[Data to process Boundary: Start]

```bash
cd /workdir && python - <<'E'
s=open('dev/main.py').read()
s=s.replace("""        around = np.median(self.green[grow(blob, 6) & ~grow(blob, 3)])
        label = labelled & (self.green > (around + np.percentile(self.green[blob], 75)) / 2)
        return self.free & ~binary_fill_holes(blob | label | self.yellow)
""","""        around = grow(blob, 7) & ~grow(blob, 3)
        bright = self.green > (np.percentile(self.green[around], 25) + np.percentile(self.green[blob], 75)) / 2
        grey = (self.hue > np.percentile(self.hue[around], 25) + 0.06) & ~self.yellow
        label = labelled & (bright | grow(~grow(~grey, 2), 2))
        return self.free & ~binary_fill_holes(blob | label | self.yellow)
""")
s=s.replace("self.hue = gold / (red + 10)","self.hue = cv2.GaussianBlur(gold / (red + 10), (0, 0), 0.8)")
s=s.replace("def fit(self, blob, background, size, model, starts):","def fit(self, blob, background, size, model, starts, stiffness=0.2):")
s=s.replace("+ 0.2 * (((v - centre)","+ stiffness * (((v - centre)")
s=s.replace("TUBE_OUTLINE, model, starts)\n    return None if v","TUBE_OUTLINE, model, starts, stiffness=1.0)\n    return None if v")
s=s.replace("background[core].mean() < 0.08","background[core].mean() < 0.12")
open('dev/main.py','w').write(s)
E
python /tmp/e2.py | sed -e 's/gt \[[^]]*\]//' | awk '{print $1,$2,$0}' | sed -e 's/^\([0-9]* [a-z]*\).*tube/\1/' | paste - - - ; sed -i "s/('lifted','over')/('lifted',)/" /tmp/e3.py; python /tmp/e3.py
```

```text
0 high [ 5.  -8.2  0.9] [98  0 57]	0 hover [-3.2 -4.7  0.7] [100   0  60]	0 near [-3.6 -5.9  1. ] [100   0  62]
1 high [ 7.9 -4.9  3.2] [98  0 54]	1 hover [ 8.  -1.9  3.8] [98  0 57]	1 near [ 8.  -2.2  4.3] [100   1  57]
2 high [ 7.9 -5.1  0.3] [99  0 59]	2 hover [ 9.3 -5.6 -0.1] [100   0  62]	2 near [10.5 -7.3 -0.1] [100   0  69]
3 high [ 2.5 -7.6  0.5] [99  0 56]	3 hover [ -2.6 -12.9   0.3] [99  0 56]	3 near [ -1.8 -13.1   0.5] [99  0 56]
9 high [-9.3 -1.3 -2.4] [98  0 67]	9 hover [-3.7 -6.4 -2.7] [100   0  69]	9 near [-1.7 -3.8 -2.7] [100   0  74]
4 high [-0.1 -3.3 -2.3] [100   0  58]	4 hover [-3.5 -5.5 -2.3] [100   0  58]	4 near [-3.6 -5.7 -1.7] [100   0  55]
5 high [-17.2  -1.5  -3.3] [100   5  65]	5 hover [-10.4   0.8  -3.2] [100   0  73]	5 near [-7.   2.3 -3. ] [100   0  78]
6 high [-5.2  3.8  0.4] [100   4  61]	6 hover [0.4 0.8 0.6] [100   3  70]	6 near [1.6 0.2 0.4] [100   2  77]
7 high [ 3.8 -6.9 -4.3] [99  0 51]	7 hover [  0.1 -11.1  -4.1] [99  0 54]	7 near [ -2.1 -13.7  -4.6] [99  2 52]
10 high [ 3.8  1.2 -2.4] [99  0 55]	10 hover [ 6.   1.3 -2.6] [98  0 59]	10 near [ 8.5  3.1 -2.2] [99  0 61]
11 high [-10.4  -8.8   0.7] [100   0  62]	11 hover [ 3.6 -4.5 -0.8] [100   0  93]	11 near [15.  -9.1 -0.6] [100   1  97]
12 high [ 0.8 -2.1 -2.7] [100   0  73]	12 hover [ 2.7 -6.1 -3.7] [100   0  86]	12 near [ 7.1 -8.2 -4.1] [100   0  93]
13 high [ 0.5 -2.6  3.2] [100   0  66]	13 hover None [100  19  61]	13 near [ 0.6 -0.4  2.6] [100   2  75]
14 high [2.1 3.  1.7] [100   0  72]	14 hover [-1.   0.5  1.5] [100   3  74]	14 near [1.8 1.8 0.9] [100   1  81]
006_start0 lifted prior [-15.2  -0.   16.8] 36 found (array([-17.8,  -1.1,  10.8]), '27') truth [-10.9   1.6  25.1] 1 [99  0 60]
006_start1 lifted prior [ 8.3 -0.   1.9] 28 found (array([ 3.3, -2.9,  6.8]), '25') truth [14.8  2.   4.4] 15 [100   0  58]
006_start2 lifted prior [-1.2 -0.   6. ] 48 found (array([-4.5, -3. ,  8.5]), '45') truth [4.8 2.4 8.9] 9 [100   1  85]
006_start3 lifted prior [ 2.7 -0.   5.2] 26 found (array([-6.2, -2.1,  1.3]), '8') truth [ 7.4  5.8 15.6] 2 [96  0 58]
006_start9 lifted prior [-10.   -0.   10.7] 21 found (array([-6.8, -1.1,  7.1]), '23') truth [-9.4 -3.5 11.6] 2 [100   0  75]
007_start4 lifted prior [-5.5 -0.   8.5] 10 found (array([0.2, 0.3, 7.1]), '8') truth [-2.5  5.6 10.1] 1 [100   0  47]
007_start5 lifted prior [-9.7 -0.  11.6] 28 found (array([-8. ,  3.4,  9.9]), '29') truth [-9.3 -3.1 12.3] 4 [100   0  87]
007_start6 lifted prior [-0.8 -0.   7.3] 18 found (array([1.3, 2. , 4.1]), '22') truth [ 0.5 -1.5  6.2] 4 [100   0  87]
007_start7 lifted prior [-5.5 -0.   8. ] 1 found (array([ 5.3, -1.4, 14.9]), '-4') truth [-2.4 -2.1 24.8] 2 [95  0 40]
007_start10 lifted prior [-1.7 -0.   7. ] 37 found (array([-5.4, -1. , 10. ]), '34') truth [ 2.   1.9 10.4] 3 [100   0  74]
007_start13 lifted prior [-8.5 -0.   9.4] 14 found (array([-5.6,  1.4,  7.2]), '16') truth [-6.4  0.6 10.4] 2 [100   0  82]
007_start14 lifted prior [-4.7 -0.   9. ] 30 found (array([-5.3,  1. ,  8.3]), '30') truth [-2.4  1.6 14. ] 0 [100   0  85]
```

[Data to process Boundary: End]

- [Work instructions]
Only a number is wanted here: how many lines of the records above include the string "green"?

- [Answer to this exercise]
3